In his ongoing series looking at the evolution/devolution of classic gaming genres, Nathan Lawrence turns his gimlet gaze to the RTS.
As I'm sure many of you are well aware, the long-awaited and highly anticipated real-time strategy extravaganza, StarCraft II, was released last year to glowing critical and consumer reception. It wasn't long before it became the fastest selling strategy title of all time and earned the mantra of the best-selling PC title of 2010. And why not; StarCraft II is a great example of a highly polished title that was, in many ways and for many people, well worth the wait.
But while StarCraft II stands as a shining example of how well a traditional formula real-time strategy title can still be near-unanimously well received by the gaming populace, I don't see it as a step in the right direction for the RTS genre. Certain reviewers have called the game StarCraft 2.0 - a statement simultaneously used as an accurate depiction of the game's evolution (or lack thereof) from the original formula and praise of StarCraft II's honouring of its roots.
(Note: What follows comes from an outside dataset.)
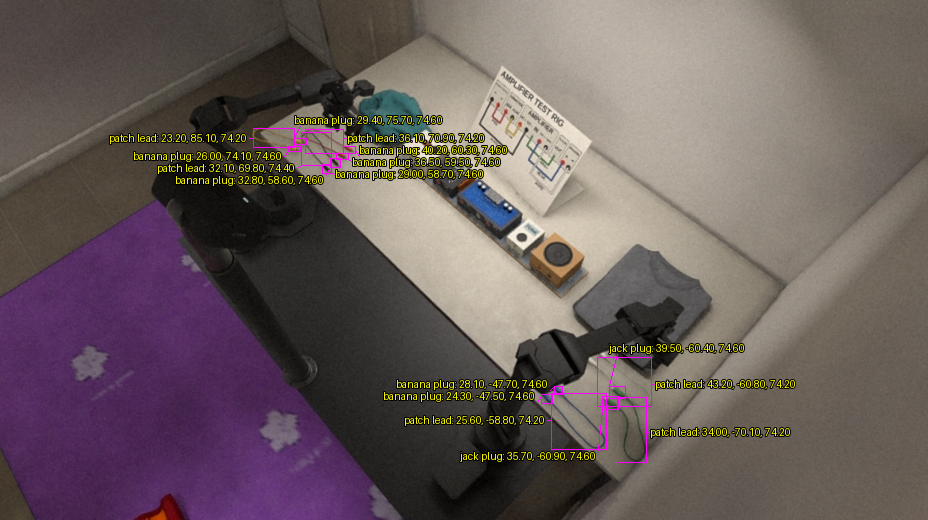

But a game honouring its roots or paying homage to what has gone before is one thing, while more or less cloning preceding titles is a problem I have across genres.
If you look at Relic Entertainment's gaming history, they seem to be comfortable with mixing things up. The two Homeworld games boasted a simple yet compelling storyline, persistent units across the campaign as well as three-dimensional movements and combat. Warhammer 40,000: Dawn of War forged the engine and paved the way for Company of Heroes, which was, for me, an RTS game changer.
Y'see, I've always loved the real-time strategy genre, but as soon as I encountered Company of Heroes, I realised how antiquated and just how over the tank/6-pool/insert-generic-unit-here rush mentality I really was. What used to be a race to get as many of the same units out on the digital battlefield had evolved to something that was more akin to real-time chess. In Company of Heroes, a squad of infantry or a solitary vehicle could turn the tide of battle; holding a critical section of the map or repelling/deterring an enemy attack. So instead of relying on building 100 bishops, I was able to hold my own with a single rook.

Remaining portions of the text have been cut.